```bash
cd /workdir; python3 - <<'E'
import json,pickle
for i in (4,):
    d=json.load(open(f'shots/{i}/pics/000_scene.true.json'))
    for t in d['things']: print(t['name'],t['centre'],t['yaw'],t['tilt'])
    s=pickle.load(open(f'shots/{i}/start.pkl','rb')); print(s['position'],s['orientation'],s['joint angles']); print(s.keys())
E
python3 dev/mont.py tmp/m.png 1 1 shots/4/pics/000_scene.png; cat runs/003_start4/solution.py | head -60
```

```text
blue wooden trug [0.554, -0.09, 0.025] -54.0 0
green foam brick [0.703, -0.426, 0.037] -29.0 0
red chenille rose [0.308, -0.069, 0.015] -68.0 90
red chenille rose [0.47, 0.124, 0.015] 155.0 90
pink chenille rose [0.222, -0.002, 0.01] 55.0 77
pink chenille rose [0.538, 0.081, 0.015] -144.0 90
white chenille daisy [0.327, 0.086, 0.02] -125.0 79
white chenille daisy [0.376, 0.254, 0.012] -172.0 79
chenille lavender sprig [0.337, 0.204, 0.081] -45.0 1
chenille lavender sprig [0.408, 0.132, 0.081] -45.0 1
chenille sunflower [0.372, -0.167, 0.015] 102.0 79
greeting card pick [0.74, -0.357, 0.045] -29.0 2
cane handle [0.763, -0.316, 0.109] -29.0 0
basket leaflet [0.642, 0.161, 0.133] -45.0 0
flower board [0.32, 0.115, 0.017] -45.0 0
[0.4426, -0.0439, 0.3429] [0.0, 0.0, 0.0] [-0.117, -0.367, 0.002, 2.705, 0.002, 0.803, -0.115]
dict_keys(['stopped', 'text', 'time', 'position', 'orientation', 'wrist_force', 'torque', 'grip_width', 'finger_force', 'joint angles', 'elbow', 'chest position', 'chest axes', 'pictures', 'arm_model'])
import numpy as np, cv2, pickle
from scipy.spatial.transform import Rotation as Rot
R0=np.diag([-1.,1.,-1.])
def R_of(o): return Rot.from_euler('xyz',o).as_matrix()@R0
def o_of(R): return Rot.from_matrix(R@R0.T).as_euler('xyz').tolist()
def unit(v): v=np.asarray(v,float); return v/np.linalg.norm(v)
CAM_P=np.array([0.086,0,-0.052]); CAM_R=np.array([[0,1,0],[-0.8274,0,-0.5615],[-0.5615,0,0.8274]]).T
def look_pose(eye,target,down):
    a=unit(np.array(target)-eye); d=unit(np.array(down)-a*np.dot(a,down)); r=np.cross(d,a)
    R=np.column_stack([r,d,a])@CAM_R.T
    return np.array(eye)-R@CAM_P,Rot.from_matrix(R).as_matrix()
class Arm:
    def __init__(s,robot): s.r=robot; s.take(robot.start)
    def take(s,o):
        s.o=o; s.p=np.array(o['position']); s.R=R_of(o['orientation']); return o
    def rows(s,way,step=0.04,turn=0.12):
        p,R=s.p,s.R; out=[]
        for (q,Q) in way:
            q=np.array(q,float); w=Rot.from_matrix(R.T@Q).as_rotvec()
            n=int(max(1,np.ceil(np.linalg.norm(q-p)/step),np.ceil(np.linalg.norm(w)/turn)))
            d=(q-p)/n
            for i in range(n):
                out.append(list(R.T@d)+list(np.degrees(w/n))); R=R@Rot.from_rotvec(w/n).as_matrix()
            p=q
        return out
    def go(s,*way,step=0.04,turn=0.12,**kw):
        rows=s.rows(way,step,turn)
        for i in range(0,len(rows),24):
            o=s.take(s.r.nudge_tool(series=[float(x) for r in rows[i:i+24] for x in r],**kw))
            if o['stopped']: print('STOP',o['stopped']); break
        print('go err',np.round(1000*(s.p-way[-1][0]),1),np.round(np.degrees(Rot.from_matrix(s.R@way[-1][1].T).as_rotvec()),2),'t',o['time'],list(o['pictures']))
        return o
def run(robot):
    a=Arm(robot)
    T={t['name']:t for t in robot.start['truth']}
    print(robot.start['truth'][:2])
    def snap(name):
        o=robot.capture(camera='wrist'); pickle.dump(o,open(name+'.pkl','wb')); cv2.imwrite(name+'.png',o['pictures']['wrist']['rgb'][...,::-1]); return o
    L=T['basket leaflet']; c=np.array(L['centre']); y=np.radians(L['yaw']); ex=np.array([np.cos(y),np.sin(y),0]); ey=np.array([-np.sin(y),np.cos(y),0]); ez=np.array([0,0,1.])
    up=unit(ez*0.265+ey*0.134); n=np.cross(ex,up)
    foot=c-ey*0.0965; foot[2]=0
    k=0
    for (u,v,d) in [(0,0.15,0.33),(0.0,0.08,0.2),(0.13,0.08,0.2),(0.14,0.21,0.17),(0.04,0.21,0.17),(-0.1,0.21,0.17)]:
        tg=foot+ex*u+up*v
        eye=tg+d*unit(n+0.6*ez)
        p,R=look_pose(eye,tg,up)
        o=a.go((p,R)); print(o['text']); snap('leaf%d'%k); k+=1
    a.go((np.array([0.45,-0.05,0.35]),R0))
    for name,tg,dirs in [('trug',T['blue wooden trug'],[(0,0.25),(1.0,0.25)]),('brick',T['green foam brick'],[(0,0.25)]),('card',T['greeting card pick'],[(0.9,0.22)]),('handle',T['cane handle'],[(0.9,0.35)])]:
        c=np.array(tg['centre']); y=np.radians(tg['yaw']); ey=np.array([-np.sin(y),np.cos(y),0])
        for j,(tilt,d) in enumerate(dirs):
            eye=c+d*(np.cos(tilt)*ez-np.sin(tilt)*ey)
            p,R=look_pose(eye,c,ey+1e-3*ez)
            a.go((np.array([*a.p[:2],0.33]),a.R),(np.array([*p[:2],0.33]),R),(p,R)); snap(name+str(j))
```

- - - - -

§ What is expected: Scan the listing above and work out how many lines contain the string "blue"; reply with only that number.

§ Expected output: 2